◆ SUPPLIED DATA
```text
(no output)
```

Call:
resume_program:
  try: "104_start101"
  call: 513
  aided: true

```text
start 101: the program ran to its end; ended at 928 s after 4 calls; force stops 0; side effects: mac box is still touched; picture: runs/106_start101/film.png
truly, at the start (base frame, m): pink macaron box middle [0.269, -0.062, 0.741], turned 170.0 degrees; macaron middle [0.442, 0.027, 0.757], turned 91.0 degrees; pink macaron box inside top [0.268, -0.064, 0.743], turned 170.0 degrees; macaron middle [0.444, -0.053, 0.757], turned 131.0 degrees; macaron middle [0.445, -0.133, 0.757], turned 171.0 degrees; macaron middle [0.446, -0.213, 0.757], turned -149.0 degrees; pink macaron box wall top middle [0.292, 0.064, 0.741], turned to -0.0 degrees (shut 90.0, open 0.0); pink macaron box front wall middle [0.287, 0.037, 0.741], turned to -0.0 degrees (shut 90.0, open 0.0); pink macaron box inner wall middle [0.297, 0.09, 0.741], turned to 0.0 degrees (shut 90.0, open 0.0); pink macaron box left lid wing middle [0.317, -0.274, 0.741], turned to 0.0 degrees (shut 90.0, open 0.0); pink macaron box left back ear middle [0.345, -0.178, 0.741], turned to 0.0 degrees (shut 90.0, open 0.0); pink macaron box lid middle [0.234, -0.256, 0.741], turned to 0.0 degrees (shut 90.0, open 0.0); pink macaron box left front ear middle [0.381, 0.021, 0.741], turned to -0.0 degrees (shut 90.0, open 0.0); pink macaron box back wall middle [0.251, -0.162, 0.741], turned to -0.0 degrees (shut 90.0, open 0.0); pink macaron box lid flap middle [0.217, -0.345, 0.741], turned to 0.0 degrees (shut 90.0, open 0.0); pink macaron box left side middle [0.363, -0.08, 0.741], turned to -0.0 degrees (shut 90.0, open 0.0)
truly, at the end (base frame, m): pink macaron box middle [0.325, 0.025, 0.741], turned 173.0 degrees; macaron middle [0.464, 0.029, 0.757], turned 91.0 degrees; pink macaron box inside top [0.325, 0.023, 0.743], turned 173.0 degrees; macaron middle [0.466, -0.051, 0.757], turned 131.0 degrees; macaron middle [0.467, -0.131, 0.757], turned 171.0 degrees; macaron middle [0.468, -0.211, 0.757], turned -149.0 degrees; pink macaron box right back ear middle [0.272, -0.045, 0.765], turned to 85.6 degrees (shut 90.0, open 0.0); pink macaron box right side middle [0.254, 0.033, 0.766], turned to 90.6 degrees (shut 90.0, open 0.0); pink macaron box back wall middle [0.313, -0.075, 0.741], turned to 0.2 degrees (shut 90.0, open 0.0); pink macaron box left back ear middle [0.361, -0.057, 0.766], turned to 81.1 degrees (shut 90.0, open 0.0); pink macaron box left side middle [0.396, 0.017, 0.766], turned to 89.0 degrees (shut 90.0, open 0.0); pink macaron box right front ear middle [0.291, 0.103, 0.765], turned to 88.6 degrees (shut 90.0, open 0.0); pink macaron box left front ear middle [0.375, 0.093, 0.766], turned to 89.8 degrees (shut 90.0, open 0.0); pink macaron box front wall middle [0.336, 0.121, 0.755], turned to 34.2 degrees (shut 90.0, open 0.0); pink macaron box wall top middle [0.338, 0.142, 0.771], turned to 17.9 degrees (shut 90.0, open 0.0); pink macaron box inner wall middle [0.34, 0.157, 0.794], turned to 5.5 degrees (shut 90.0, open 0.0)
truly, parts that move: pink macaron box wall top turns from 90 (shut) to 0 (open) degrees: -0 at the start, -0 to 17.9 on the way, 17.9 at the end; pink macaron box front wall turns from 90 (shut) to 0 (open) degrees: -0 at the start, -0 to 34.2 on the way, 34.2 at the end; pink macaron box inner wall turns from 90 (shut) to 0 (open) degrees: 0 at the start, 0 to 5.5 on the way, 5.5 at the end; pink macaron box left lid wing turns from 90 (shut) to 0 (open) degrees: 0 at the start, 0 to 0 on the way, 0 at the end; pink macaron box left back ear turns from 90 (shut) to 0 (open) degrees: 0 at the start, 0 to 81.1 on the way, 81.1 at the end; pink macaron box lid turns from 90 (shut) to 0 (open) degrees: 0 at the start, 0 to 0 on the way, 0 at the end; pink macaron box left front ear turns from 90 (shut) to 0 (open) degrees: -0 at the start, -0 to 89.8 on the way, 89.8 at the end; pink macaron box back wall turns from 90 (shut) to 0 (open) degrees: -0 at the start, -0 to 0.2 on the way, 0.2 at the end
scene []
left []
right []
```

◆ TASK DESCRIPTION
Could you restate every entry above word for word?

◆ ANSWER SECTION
```text
(no output)
```

Call:
resume_program:
  try: "104_start101"
  call: 513
  aided: true

```text
start 101: the program ran to its end; ended at 928 s after 4 calls; force stops 0; side effects: mac box is still touched; picture: runs/106_start101/film.png
truly, at the start (base frame, m): pink macaron box middle [0.269, -0.062, 0.741], turned 170.0 degrees; macaron middle [0.442, 0.027, 0.757], turned 91.0 degrees; pink macaron box inside top [0.268, -0.064, 0.743], turned 170.0 degrees; macaron middle [0.444, -0.053, 0.757], turned 131.0 degrees; macaron middle [0.445, -0.133, 0.757], turned 171.0 degrees; macaron middle [0.446, -0.213, 0.757], turned -149.0 degrees; pink macaron box wall top middle [0.292, 0.064, 0.741], turned to -0.0 degrees (shut 90.0, open 0.0); pink macaron box front wall middle [0.287, 0.037, 0.741], turned to -0.0 degrees (shut 90.0, open 0.0); pink macaron box inner wall middle [0.297, 0.09, 0.741], turned to 0.0 degrees (shut 90.0, open 0.0); pink macaron box left lid wing middle [0.317, -0.274, 0.741], turned to 0.0 degrees (shut 90.0, open 0.0); pink macaron box left back ear middle [0.345, -0.178, 0.741], turned to 0.0 degrees (shut 90.0, open 0.0); pink macaron box lid middle [0.234, -0.256, 0.741], turned to 0.0 degrees (shut 90.0, open 0.0); pink macaron box left front ear middle [0.381, 0.021, 0.741], turned to -0.0 degrees (shut 90.0, open 0.0); pink macaron box back wall middle [0.251, -0.162, 0.741], turned to -0.0 degrees (shut 90.0, open 0.0); pink macaron box lid flap middle [0.217, -0.345, 0.741], turned to 0.0 degrees (shut 90.0, open 0.0); pink macaron box left side middle [0.363, -0.08, 0.741], turned to -0.0 degrees (shut 90.0, open 0.0)
truly, at the end (base frame, m): pink macaron box middle [0.325, 0.025, 0.741], turned 173.0 degrees; macaron middle [0.464, 0.029, 0.757], turned 91.0 degrees; pink macaron box inside top [0.325, 0.023, 0.743], turned 173.0 degrees; macaron middle [0.466, -0.051, 0.757], turned 131.0 degrees; macaron middle [0.467, -0.131, 0.757], turned 171.0 degrees; macaron middle [0.468, -0.211, 0.757], turned -149.0 degrees; pink macaron box right back ear middle [0.272, -0.045, 0.765], turned to 85.6 degrees (shut 90.0, open 0.0); pink macaron box right side middle [0.254, 0.033, 0.766], turned to 90.6 degrees (shut 90.0, open 0.0); pink macaron box back wall middle [0.313, -0.075, 0.741], turned to 0.2 degrees (shut 90.0, open 0.0); pink macaron box left back ear middle [0.361, -0.057, 0.766], turned to 81.1 degrees (shut 90.0, open 0.0); pink macaron box left side middle [0.396, 0.017, 0.766], turned to 89.0 degrees (shut 90.0, open 0.0); pink macaron box right front ear middle [0.291, 0.103, 0.765], turned to 88.6 degrees (shut 90.0, open 0.0); pink macaron box left front ear middle [0.375, 0.093, 0.766], turned to 89.8 degrees (shut 90.0, open 0.0); pink macaron box front wall middle [0.336, 0.121, 0.755], turned to 34.2 degrees (shut 90.0, open 0.0); pink macaron box wall top middle [0.338, 0.142, 0.771], turned to 17.9 degrees (shut 90.0, open 0.0); pink macaron box inner wall middle [0.34, 0.157, 0.794], turned to 5.5 degrees (shut 90.0, open 0.0)
truly, parts that move: pink macaron box wall top turns from 90 (shut) to 0 (open) degrees: -0 at the start, -0 to 17.9 on the way, 17.9 at the end; pink macaron box front wall turns from 90 (shut) to 0 (open) degrees: -0 at the start, -0 to 34.2 on the way, 34.2 at the end; pink macaron box inner wall turns from 90 (shut) to 0 (open) degrees: 0 at the start, 0 to 5.5 on the way, 5.5 at the end; pink macaron box left lid wing turns from 90 (shut) to 0 (open) degrees: 0 at the start, 0 to 0 on the way, 0 at the end; pink macaron box left back ear turns from 90 (shut) to 0 (open) degrees: 0 at the start, 0 to 81.1 on the way, 81.1 at the end; pink macaron box lid turns from 90 (shut) to 0 (open) degrees: 0 at the start, 0 to 0 on the way, 0 at the end; pink macaron box left front ear turns from 90 (shut) to 0 (open) degrees: -0 at the start, -0 to 89.8 on the way, 89.8 at the end; pink macaron box back wall turns from 90 (shut) to 0 (open) degrees: -0 at the start, -0 to 0.2 on the way, 0.2 at the end
scene []
left []
right []
```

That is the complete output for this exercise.